Controllable canonical form (companion form) reveals system controllability; observable canonical form reveals observability. Both are unique representations of the same system, obtained via similarity transformations. Canonical forms simplify controller and observer design by placing A, B, C matrices in special patterns where pole placement is straightforward.
When you first write a state-space model (x′ = Ax + Bu, y = Cx + Du), the A, B, and C matrices depend on which physical variables you chose as states. Rotate to a different basis — a different choice of state variables — and you get a different-looking but mathematically equivalent model. The key insight is that infinitely many state-space representations correspond to the same input-output transfer function. Canonical forms are special, standardized choices of that basis that reveal structural properties of the system and make design calculations tractable.

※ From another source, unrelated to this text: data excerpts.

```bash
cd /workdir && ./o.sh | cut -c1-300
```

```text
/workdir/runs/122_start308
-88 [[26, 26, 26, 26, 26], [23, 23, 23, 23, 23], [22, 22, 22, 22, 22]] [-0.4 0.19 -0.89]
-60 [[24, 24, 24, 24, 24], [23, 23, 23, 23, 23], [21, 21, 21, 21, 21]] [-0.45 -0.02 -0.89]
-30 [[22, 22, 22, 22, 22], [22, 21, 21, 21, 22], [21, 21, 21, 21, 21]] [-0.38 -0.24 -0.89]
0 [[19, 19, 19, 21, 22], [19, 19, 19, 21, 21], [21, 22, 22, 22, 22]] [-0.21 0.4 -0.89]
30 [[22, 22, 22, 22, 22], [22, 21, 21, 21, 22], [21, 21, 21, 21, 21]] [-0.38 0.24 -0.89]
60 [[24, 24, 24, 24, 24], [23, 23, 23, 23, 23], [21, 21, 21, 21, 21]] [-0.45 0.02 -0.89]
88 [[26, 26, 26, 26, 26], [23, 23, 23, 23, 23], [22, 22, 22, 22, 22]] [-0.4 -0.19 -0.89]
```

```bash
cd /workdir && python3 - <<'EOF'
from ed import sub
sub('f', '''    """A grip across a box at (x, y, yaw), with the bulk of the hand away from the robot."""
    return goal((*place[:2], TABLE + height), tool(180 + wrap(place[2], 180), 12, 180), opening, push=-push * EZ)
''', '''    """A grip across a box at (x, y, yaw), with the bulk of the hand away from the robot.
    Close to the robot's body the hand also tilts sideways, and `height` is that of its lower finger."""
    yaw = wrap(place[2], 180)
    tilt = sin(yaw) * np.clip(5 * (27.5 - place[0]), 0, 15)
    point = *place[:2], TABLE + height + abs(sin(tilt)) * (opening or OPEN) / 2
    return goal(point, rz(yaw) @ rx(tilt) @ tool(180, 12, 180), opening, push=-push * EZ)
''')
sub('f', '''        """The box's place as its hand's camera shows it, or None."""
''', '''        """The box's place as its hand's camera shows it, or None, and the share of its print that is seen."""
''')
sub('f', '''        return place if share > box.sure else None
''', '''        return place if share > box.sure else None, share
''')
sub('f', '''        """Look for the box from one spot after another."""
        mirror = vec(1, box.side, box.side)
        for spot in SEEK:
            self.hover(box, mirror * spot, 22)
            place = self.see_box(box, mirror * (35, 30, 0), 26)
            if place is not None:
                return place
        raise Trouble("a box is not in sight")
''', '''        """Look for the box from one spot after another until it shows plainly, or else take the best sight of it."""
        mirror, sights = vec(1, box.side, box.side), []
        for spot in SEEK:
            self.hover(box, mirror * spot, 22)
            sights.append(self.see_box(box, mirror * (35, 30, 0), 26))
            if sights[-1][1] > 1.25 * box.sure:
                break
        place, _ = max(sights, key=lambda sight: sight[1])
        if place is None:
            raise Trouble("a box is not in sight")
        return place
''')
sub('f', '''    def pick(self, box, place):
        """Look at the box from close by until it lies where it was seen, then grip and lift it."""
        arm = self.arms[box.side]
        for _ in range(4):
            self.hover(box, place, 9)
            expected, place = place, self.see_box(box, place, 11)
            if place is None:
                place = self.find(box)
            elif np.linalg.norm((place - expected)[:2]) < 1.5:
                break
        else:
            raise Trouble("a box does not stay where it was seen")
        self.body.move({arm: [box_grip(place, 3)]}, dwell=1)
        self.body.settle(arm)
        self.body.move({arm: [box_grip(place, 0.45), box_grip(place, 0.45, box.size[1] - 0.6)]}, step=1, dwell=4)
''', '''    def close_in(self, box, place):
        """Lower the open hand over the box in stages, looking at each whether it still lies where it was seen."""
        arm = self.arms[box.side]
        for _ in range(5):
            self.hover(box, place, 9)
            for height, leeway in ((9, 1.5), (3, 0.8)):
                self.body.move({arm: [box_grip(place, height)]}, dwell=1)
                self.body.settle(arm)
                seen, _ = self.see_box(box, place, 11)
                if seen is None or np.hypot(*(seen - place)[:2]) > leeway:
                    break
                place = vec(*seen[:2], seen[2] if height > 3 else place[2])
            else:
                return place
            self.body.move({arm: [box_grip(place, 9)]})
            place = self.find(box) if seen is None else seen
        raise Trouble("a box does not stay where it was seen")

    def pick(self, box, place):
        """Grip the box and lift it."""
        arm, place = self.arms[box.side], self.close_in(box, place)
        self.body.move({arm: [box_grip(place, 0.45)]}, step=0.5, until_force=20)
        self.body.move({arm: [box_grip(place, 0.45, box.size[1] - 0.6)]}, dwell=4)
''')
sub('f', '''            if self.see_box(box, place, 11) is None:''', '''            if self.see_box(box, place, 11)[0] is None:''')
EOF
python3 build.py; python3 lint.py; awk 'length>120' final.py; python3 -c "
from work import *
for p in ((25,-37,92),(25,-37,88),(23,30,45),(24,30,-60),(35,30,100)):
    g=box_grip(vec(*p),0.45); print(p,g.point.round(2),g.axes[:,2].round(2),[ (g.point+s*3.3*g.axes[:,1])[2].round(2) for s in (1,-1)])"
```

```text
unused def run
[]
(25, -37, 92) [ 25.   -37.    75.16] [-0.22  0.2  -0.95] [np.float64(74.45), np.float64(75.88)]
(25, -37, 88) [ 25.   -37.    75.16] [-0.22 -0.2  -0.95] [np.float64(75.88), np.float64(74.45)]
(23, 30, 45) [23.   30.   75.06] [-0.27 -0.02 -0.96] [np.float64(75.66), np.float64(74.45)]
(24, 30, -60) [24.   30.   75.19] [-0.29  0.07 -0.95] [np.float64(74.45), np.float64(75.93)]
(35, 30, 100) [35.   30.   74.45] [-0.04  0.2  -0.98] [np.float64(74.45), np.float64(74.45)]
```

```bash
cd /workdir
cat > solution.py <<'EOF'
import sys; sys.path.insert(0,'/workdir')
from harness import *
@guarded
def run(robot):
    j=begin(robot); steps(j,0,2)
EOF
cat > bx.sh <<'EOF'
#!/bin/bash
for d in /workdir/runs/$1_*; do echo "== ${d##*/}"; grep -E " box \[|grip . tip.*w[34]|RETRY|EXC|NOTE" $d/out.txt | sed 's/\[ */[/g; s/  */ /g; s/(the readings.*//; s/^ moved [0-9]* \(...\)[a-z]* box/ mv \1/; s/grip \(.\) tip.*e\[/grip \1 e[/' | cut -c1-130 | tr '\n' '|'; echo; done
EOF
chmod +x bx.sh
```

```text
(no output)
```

Controllable canonical form (also called companion form) restructures the model so that the A matrix takes on a companion matrix pattern — its last row contains the coefficients of the characteristic polynomial — while B is a simple column vector with a 1 in the last entry. This form makes it immediately obvious whether you can drive all modes from the input, and it makes pole placement by state feedback nearly mechanical: because the feedback gain vector directly modifies the coefficients of the characteristic polynomial, choosing desired closed-loop poles tells you exactly what gains to use.
Observable canonical form is the dual: it places A in a companion pattern and C in a simple row vector, making it straightforward to design a Luenberger observer (a reconstructor for unmeasured states). The duality between controllability and observability — a deep result in linear systems — means that the mathematics of observer design in observable canonical form mirrors exactly the mathematics of controller design in controllable canonical form. If you understand one, you understand both.
The conversion between your original state-space model and a canonical form is performed via a similarity transformation: x = Tx̃, where T is an invertible matrix. The new matrices are à = T⁻¹AT, B̃ = T⁻¹B, C̃ = CT. The eigenvalues — the poles of the system — are invariant under similarity transformations, so the transfer function is unchanged. To find T for controllable canonical form, you construct the controllability matrix [B, AB, A²B, …, Aⁿ⁻¹B] and use it to solve for T; for observable canonical form, you use the observability matrix similarly.
The practical payoff is this: canonical forms reduce the messy bookkeeping of general-purpose matrices to clean algebraic manipulation. When your A matrix is a companion matrix, choosing feedback gains to achieve desired pole locations is direct coefficient matching rather than solving a large linear system. This is why canonical forms appear so prominently in state-feedback and observer design — they are not just theoretical curiosities but workhorses of control system implementation.